Many people today feel they are doing jobs that don’t fully use their education and abilities. This is especially common in government offices, where strict rules and standardized tasks can make even highly trained professionals feel underused. This study looks at Turkish public servants who see themselves as overqualified and asks a practical question: does having “too many” skills actually help them perform better, and what happens when they try to reshape their jobs to fit their talents?

Working Above the Job Requirements

In Turkey, getting into the public sector requires passing a tough nationwide exam, and many successful candidates hold strong degrees and advanced skills. Once hired, however, they often find themselves doing routine, tightly defined tasks. The researchers call this “perceived overqualification” – the feeling that your knowledge and experience are more than your job really needs. Rather than assuming this is always bad, the study draws on ideas from economics that see education and skills as valuable “human capital” and asks whether this surplus can actually boost day-to-day performance in government work.

Figure 1
Figure 1.

Measuring Real-World Performance

To explore this, the authors surveyed 275 officers working in four large ministries responsible for areas like finance, education, labor, and youth policy. In two waves a month apart, employees rated how overqualified they felt, how much they reshaped their tasks and relationships at work (a behavior known as job crafting), and how well they believed they were performing core duties such as accuracy, speed, and reliability. Later, the researchers conducted in-depth interviews with seven officers who both felt strongly overqualified and reported high levels of job crafting. This mixed approach allowed them to link broad patterns in the data with rich, real-world stories from people inside the bureaucracy.

When Extra Talent Helps – and When It Stalls

The findings show that feeling overqualified is not necessarily a problem; in fact, it was linked to slightly higher job performance overall. Officers who believed they had more education and skills than their roles demanded tended to complete work faster and with better quality, making everyday tasks easier and more efficient. Interviews confirmed this: participants described using their background to solve complex cases, plan ahead, and handle routine jobs with confidence. However, the story changed once the researchers looked at job crafting – the way employees stretch or reshape their work to better match their strengths and interests. In theory, job crafting should help workers turn unused skills into better performance. Yet, only one type of crafting, changing or expanding tasks themselves (called mission or task crafting), had a noticeable effect on the link between overqualification and performance – and it worked in the opposite direction than expected.

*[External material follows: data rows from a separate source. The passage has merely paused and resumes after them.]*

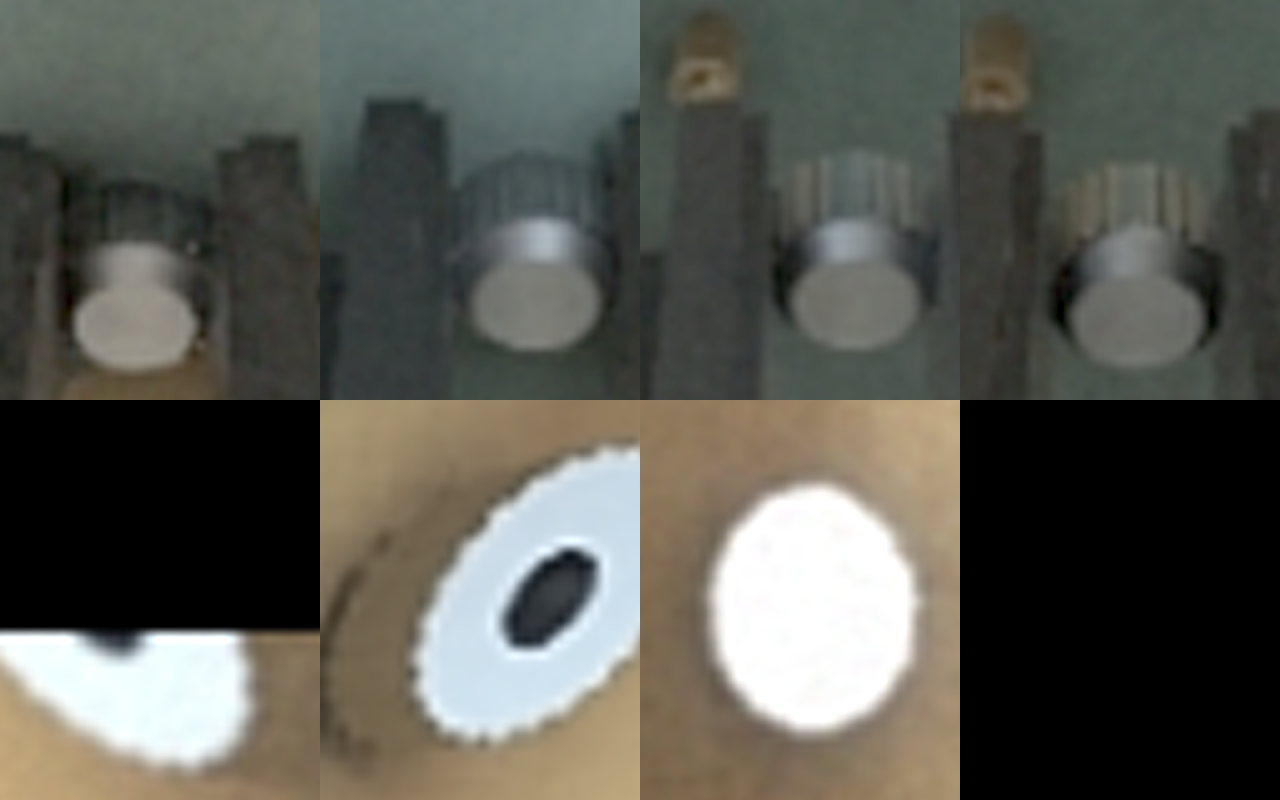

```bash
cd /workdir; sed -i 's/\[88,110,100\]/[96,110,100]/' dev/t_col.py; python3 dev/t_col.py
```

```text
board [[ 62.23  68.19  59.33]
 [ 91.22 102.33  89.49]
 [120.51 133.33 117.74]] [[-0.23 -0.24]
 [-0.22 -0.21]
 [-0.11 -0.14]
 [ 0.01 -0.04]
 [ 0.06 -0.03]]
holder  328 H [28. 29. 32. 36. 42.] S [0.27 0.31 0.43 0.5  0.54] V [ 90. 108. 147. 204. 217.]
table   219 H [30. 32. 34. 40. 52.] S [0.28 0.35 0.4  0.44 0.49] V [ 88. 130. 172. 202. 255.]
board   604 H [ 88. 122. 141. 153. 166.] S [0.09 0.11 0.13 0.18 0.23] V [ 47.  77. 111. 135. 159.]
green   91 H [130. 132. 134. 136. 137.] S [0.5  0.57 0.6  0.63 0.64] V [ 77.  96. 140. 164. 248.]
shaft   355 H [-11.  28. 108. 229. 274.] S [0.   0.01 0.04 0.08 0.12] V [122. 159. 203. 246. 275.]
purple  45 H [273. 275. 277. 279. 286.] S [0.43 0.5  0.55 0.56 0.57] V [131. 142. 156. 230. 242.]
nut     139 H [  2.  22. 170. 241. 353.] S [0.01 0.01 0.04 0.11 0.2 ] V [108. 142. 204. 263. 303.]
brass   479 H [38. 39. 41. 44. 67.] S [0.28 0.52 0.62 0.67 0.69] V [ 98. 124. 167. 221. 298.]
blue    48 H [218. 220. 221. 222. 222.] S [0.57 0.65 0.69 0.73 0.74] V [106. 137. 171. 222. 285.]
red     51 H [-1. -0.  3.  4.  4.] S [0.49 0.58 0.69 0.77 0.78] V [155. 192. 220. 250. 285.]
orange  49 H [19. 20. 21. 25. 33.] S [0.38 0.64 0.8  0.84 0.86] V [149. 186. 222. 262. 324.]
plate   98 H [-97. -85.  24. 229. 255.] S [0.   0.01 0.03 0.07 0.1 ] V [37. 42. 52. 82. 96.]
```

The Hidden Tipping Point of Trying Too Hard

Moderate task changes, such as grouping similar files, planning travel more efficiently, or using smart digital tools, helped overqualified employees get more done in less time. But when they pushed too far, problems emerged. Some officers described juggling many files at once, constantly searching for “better” methods, or becoming the unofficial expert everyone turned to for help. This created confusion, errors, and heavy extra workload. Colleagues sometimes resisted new ways of working or simply offloaded tasks onto the more capable person, and managers did not always welcome informal changes in a rule-bound environment. The data showed that beyond a certain level of task crafting, the performance advantage of being overqualified faded: the relationship stayed positive but became too weak to stand out statistically.

Figure 2
Figure 2.

Making Better Use of Overqualified Workers

To a lay reader, the main message is straightforward: having more skills than your job demands can be good for performance, but only if the workplace channels this talent wisely. In Turkey’s public sector, modest, well-structured freedom to adjust tasks allows extra skills to shine. When employees try to reshape their jobs too much in a rigid bureaucracy, they risk role confusion, friction with peers, and burnout, which cancel out the benefits of their qualifications. The authors suggest that public managers should not simply tolerate overqualification, but design “structured autonomy” – clear, limited spaces where people can modernize processes and use their abilities without disrupting established procedures. Done carefully, this approach can turn an apparent mismatch between worker and job into a quiet engine for better public service.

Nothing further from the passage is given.